Trade Desk, which initially cleared a 149.10 buy point in a long double-bottom base on Feb. 4, blasted more than 30% higher in monster volume on outstanding Q4 results. It joined IBD Leaderboard again, this time as a new half-size position, on the strong move.

More Tech Stocks Break Out, Expand Gains

Acacia Communications also staged excellent gains on a dramatic turnaround in its fourth-quarter results (EPS up 52%, revenue 24% vs. year-ago levels). For more details on finding the correct buy point, please go to this IBD New Highs column.

Workday, one of the leaders in cloud-based enterprise software for HR functions and now financial and accounting operations, built a four-month base on base that showed a 172.77 buy point.

The stock cleared that buy point on Jan. 23, pulled back mildly for several days, then bolted higher as the budding stock market uptrend, confirmed with a Jan. 4 follow-through, gained more strength.

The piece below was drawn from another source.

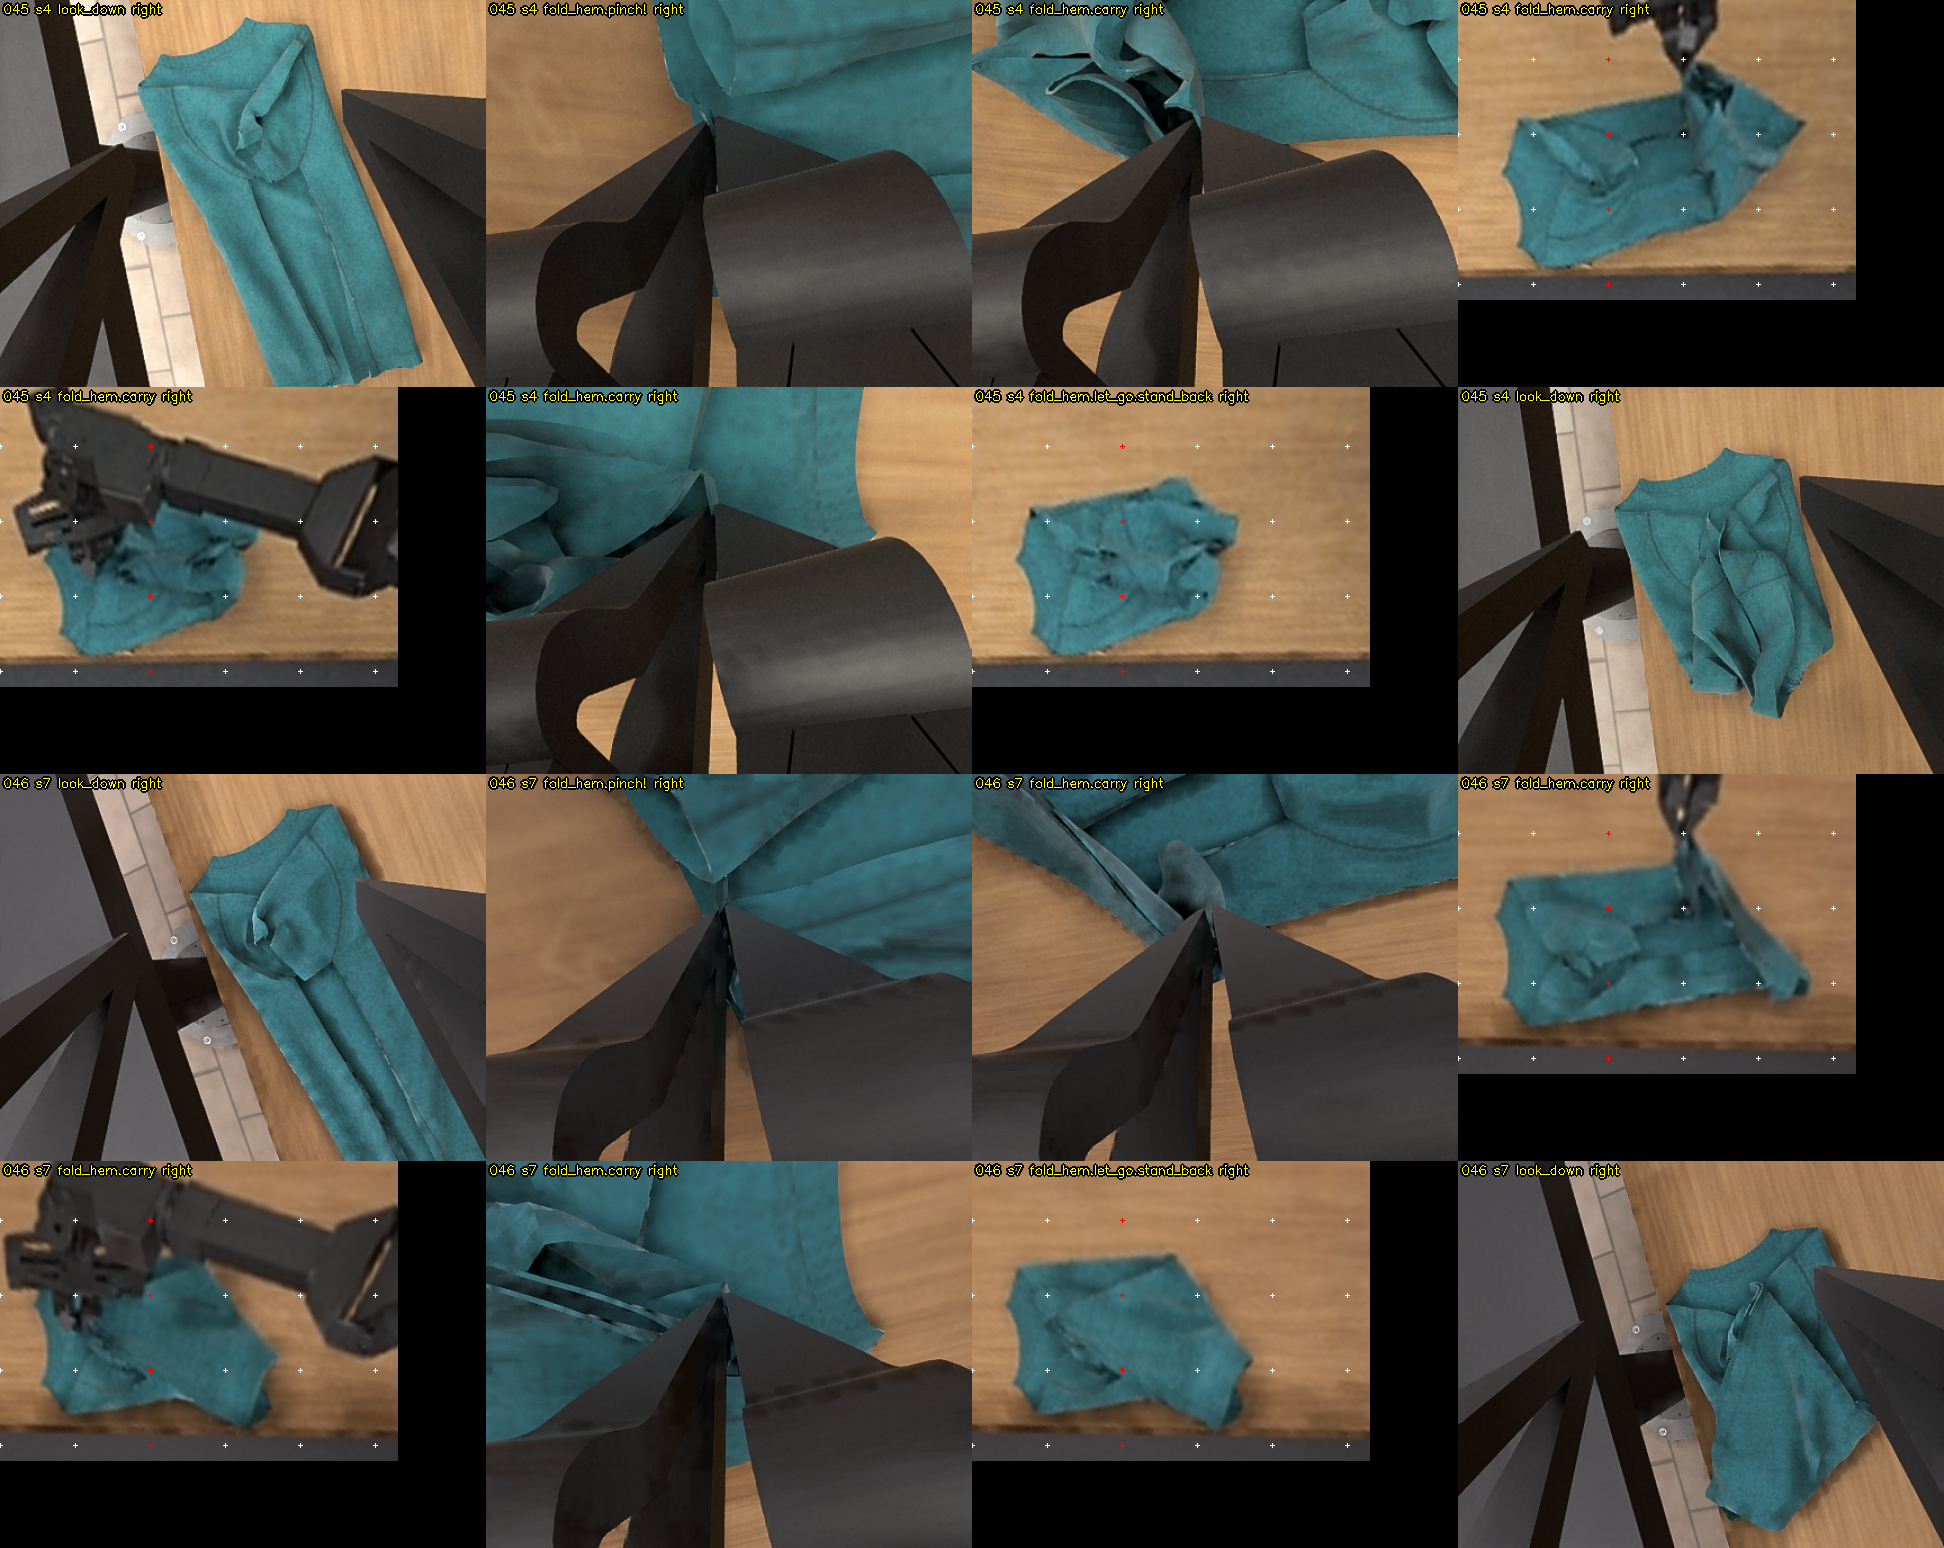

Workday shares, hitting a new high of 194.72, have now advanced 12.7% past the proper entry. Workday is also up 22% since Jan. 1. The Dow Jones Industrial Average has climbed 11.3% over the same time frame.

This Warren Buffett Stock Slides Deeper Below Its Highs

On the down side, Kraft Heinz (KHC) gapped down at the open and plunged more than 26% to an all-time low. At 34, the packaged food giant is now well below its October 2012 debut when it finished that month at 37.61.

The owner of many long-standing brands in cheese, coffee, pickles,  nuts and other popular food brands reported an SEC probe of its accounting practices. Warren Buffett’s Berkshire Hathaway (BRKA),  the largest holder of Kraft Heinz shares, fell nearly 2%.

Kraft Heinz reported a disappointing 7% drop in Q4 profit to 84 cents a share, 9 cents below the consensus view, as sales gained 1% to $6.89 billion. The company also recorded non-cash asset impairment charges of $15.4 billion to lower the carrying amount of goodwill in certain units, namely US Refrigerated and Canada Retail.

The Right Time To Sell Kraft Heinz

Kraft Heinz long showed poor stock action for months.

The right time to exit the stock came in June 2017, when Kraft Heinz failed to complete a nearly four-month flat base that showed a 97.87 buy point. The stock did not break out. Instead, shares slid below both the key 10-week and 40-week moving averages. For more on how to use this defensive sell signal in a timely fashion, please check out this Investor’s Corner column.

By late July the same year, Kraft Heinz’s 10-week line was tilting lower. The stock made multiple rebound attempts, but failed to rise back above the key support-and-resistance chart indicator.